Als eerste duiken we het zwembad in en ‘s avonds genieten we, al schommelend, van het fantastische uitzicht. De honden houden ons gezelschap, komen niet binnen, maar houden keurig de wacht voor de deur als wij binnen zijn.
Een dag later spreken we Pascalle en Robert uitgebreid. Want ja, wij willen wel weten wat hun verhaal is.
Snel naar
Hoe het begon
Pascalle begint: “ Eigenlijk is het wel een stom verhaal hoe we hier terecht zijn gekomen. We woonden in Azië toen Robert een nieuwe baan kreeg in Kazachstan. We moesten binnen twee maanden een nieuwe plek en een nieuw huis vinden.“
Robert vervolgt: “Die baan was een gegeven. Een huis in Nederland hadden we niet meer dus de vraag was: Waar gaan we wonen? We wilden sowieso een land waar het zonnig, licht en warm is.“
Er bestaan testen waarbij je, aan de hand van vragen, je favoriete land kunt bepalen. Die test doen ze met het gezin. Bij Pascalle komt de Verenigde Arabische Emiraten naar voren, bij Robert en de kinderen Nieuw-Zeeland.

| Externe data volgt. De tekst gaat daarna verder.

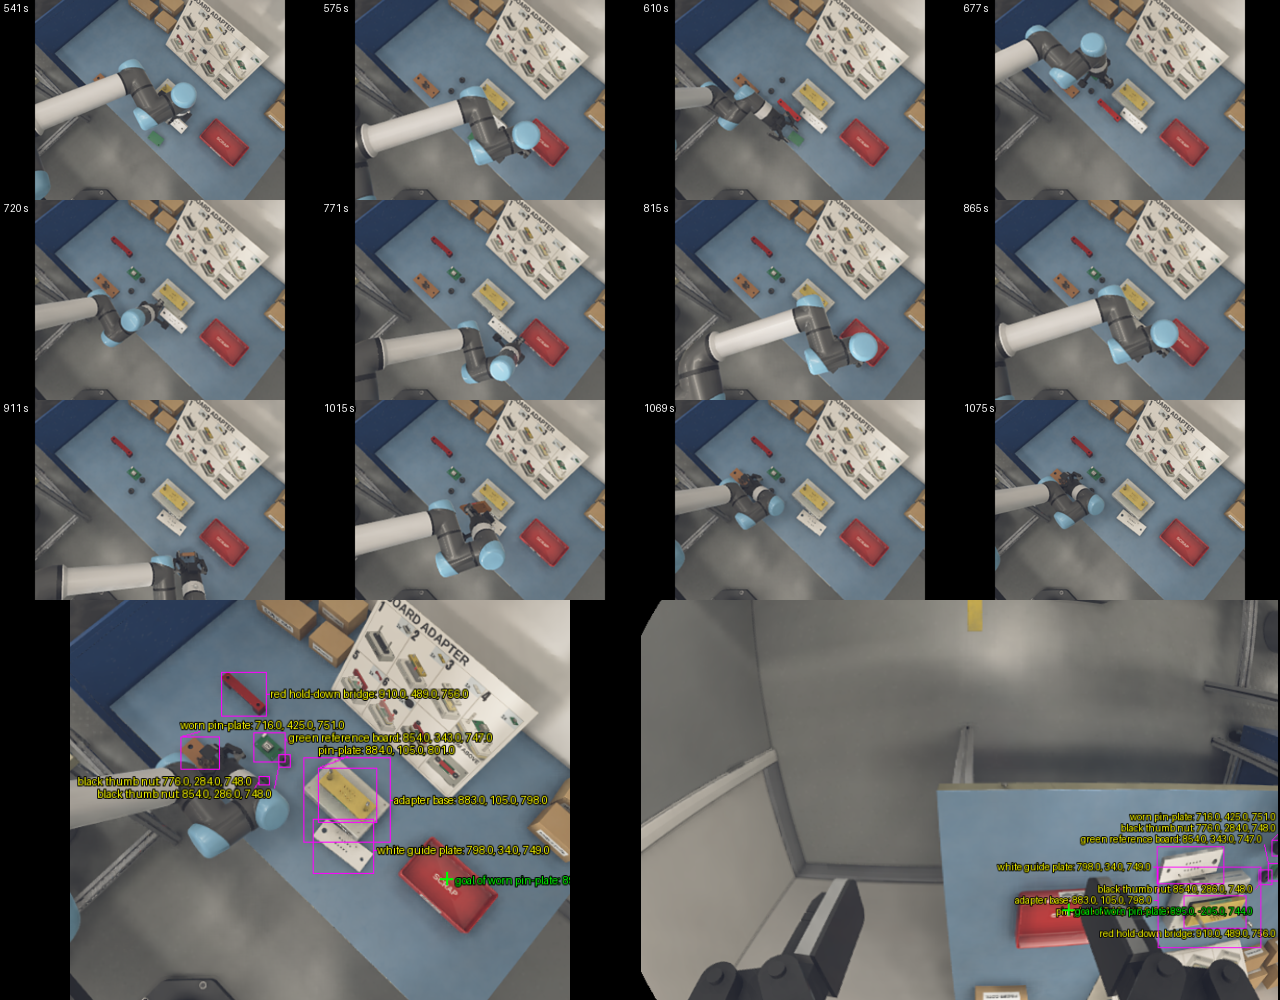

Robert: “Nieuw-Zeeland spreekt ons erg aan maar vinden we toch een beetje te ver van de familie in Nederland. Azië valt ook af, omdat je daar vaak slechts voor minder dan 50% eigenaar kunt zijn. Dat willen we niet.
Dus komen we vrij snel in de EU terecht. We zoeken een plek, dichtbij een internationale luchthaven en met een internationale school voor de kinderen. Zij zijn dit al gewend en het maakt de overgang naar een nieuw land makkelijker, zo denken we. We kijken in Italië, Oostenrijk, Zwitserland en nog wat landen. Vrij duur allemaal. Ineens komt Spanje voorbij. Voor mij volledig onbekend, ik was er nog nooit geweest. Pascalle wel. Zij ziet Spanje wel zitten. Mooi weer, bergen, zee. Je kunt er zelfs skiën. Ja, Spanje heeft voor iedereen wel iets.”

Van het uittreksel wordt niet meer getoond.